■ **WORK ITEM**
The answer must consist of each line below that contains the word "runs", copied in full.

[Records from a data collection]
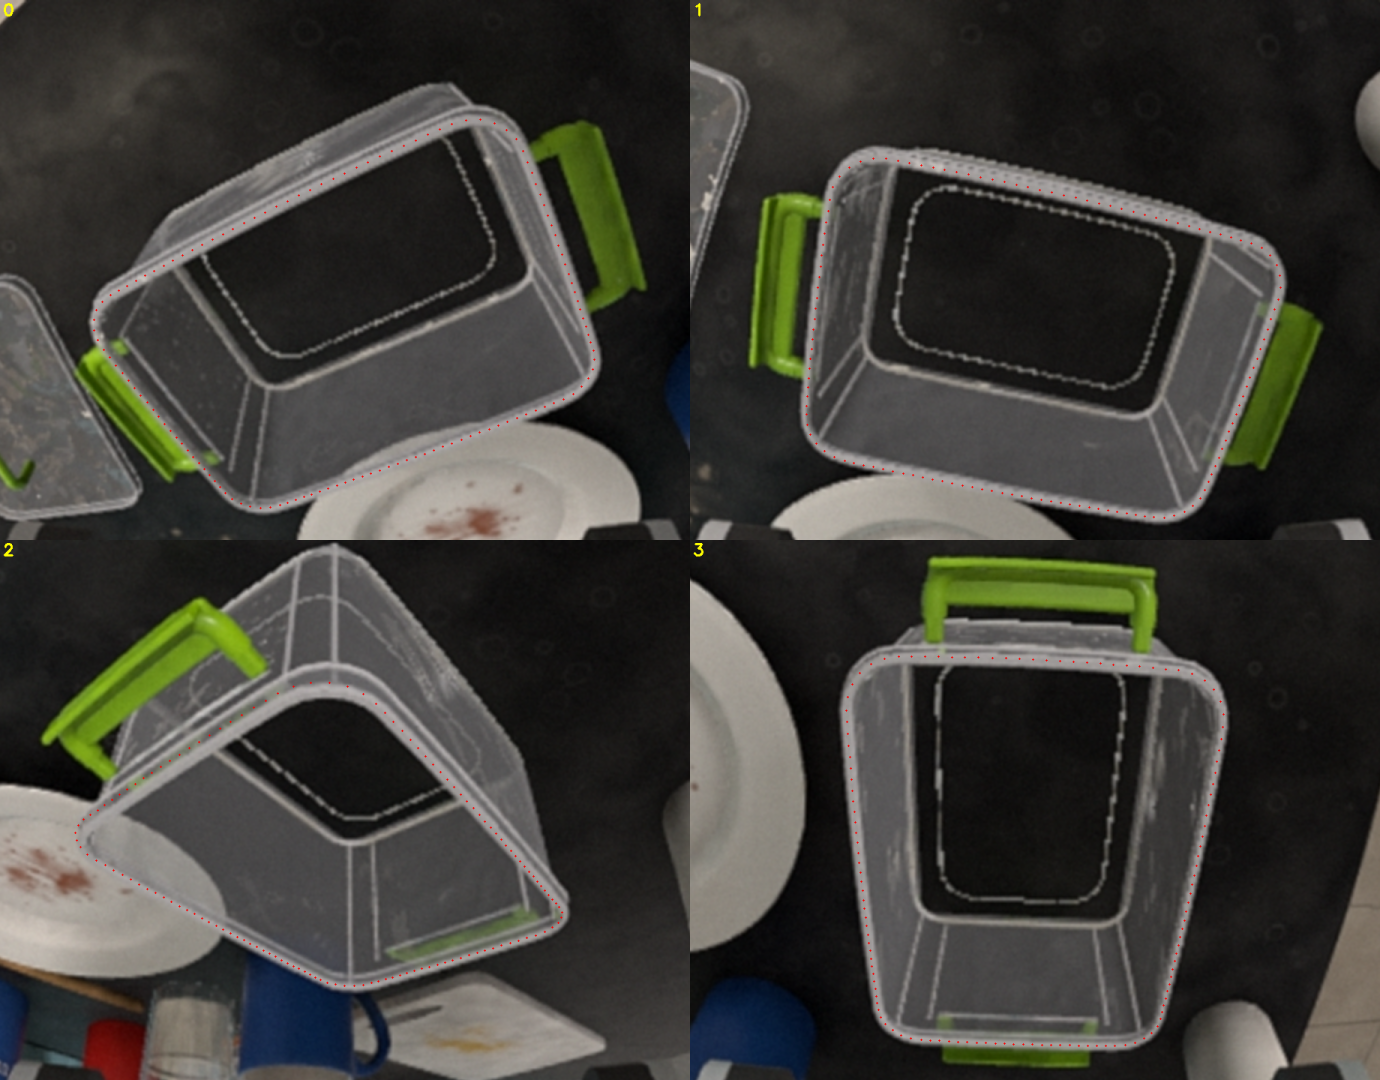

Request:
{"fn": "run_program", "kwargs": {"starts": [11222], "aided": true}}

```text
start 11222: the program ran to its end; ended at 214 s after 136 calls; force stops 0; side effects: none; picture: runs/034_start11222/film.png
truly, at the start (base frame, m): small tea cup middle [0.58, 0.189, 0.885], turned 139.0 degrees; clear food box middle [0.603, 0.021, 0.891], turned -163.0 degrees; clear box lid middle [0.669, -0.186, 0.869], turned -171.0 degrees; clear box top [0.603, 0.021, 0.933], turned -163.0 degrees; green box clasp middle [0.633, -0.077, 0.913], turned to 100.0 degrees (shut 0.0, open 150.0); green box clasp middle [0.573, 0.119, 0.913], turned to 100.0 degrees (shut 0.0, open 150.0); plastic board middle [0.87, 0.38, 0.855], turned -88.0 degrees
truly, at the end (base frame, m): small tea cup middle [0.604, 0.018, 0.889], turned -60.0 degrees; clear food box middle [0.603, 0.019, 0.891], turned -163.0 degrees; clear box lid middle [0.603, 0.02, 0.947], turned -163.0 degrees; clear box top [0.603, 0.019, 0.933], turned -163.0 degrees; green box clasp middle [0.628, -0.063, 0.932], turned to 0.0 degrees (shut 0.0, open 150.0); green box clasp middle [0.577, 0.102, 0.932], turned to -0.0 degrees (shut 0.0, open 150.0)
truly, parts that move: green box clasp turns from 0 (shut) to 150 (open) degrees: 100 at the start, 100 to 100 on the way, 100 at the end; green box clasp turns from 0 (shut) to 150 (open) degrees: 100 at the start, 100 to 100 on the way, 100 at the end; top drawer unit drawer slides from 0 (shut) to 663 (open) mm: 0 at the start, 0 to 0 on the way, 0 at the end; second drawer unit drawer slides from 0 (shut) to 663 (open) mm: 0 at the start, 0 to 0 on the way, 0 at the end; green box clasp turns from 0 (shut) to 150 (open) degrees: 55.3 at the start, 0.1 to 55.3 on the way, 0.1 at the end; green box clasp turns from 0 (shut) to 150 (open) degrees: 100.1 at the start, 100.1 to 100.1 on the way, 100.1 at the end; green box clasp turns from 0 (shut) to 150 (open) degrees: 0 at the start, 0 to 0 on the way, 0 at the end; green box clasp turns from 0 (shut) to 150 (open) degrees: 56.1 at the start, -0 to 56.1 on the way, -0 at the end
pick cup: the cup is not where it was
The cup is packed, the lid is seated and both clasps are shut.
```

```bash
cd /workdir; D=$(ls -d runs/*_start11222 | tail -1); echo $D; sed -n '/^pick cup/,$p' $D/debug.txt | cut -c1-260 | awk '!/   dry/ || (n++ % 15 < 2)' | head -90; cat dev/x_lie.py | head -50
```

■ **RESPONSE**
start 11222: the program ran to its end; ended at 214 s after 136 calls; force stops 0; side effects: none; picture: runs/034_start11222/film.png
cd /workdir; D=$(ls -d runs/*_start11222 | tail -1); echo $D; sed -n '/^pick cup/,$p' $D/debug.txt | cut -c1-260 | awk '!/   dry/ || (n++ % 15 < 2)' | head -90; cat dev/x_lie.py | head -50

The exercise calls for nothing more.